人形に対する考察

 人形とは一体何か。最近になってそんな事を考え始めたのはこの日記にぬいぐるみの事について書いた事がきっかけなのだが、人形というものはぬいぐるみほど幼い私の近くには居なかった。むしろ私は人形を嫌悪しまた恐れてさえもいた。それは私の早過ぎるほど早くに始まった人間嫌いの傾向を反映しての事でもあっただろうし、人形そのものが本質的に備えている或る種の不気味さを鋭敏に感じ取っていたからでもあろう。私を人形から遠ざけたもの、それはそのままぬいぐるみには無い人形というものだけが内包している特質を浮き彫りにする。

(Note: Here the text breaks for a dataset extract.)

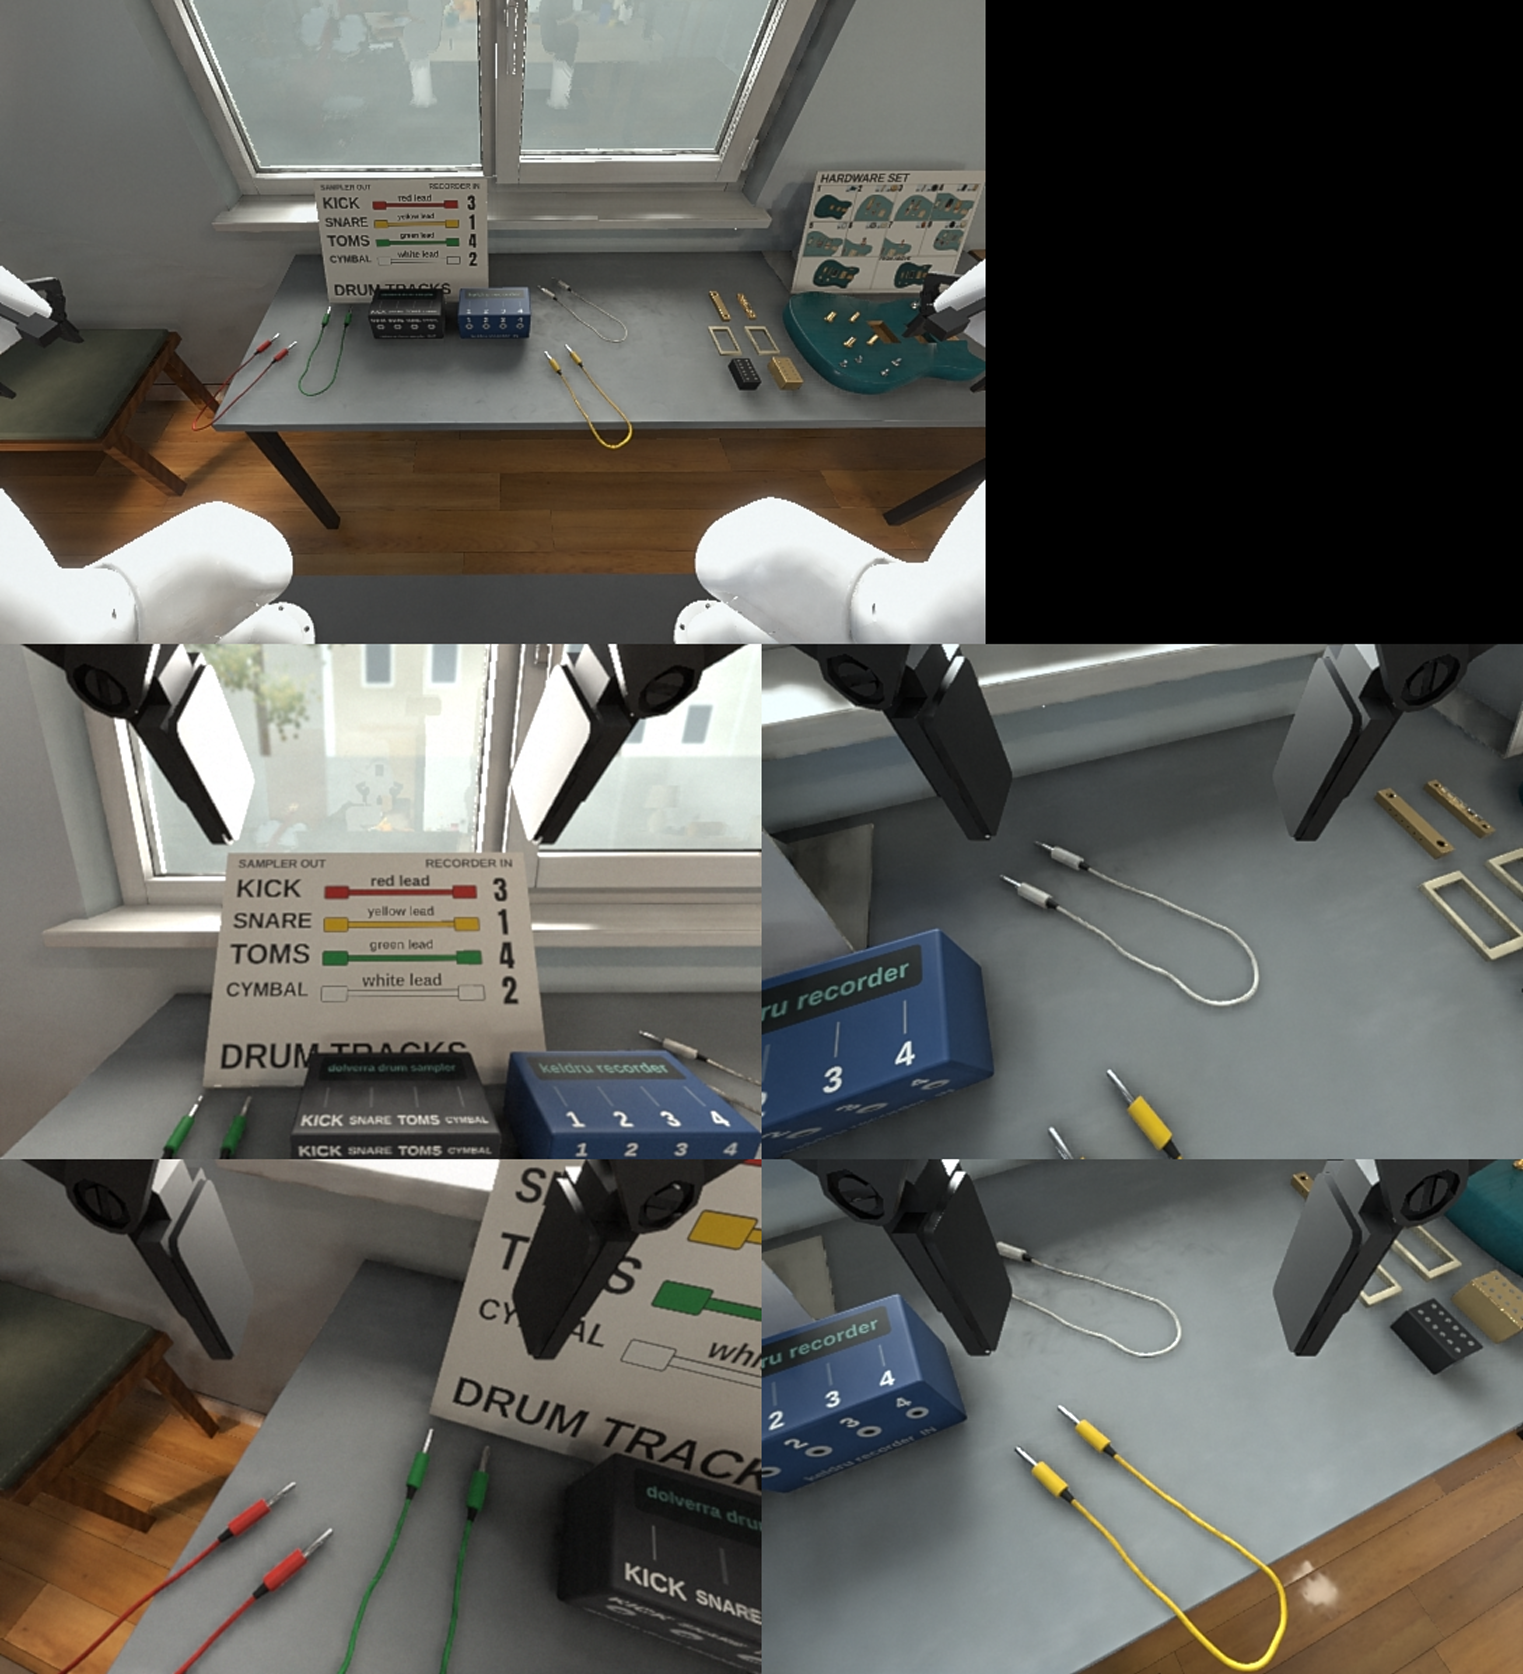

 ぬいぐるみと人形との決定的な差異、それは言うまでも無く、動物を模して造られているぬいぐるみと違って人形というものが人間を模して造られているという点である。先のぬいぐるみに対する考察に於いて私はぬいぐるみというものが実際の現実に生きている動物から全ての野性と有機性を奪い取ってばらばらに解体し人間の観念によって再び構成されて造られた動物、つまり動物の死体なのだという事を述べた。基本的なその構造は人形に於いても何ら変わる事はない。実際の現実に生きている人間という生き物からその外見内面の個性を含めて、還元不可能な有機性の一切、つまりは生命を剥ぎ取り、ばらばらに解体して人間の観念によって再び構成されて人形は出来上がる。それは同時に人間の死体である。
「あたしはお父さんとお母さんの人形じゃないわ」
「私は貴女に操られた人形に過ぎなかった」これ等の言葉は人形というものが持つ人間にとっての意味を明瞭に表している。人間が人形という言葉を使用するとき、そこには自我や意志を決して持つ事の無い人の形をした物という意味が込められている。言い換えるとそれは魂の無い肉体であり、つまりは人間の死体である。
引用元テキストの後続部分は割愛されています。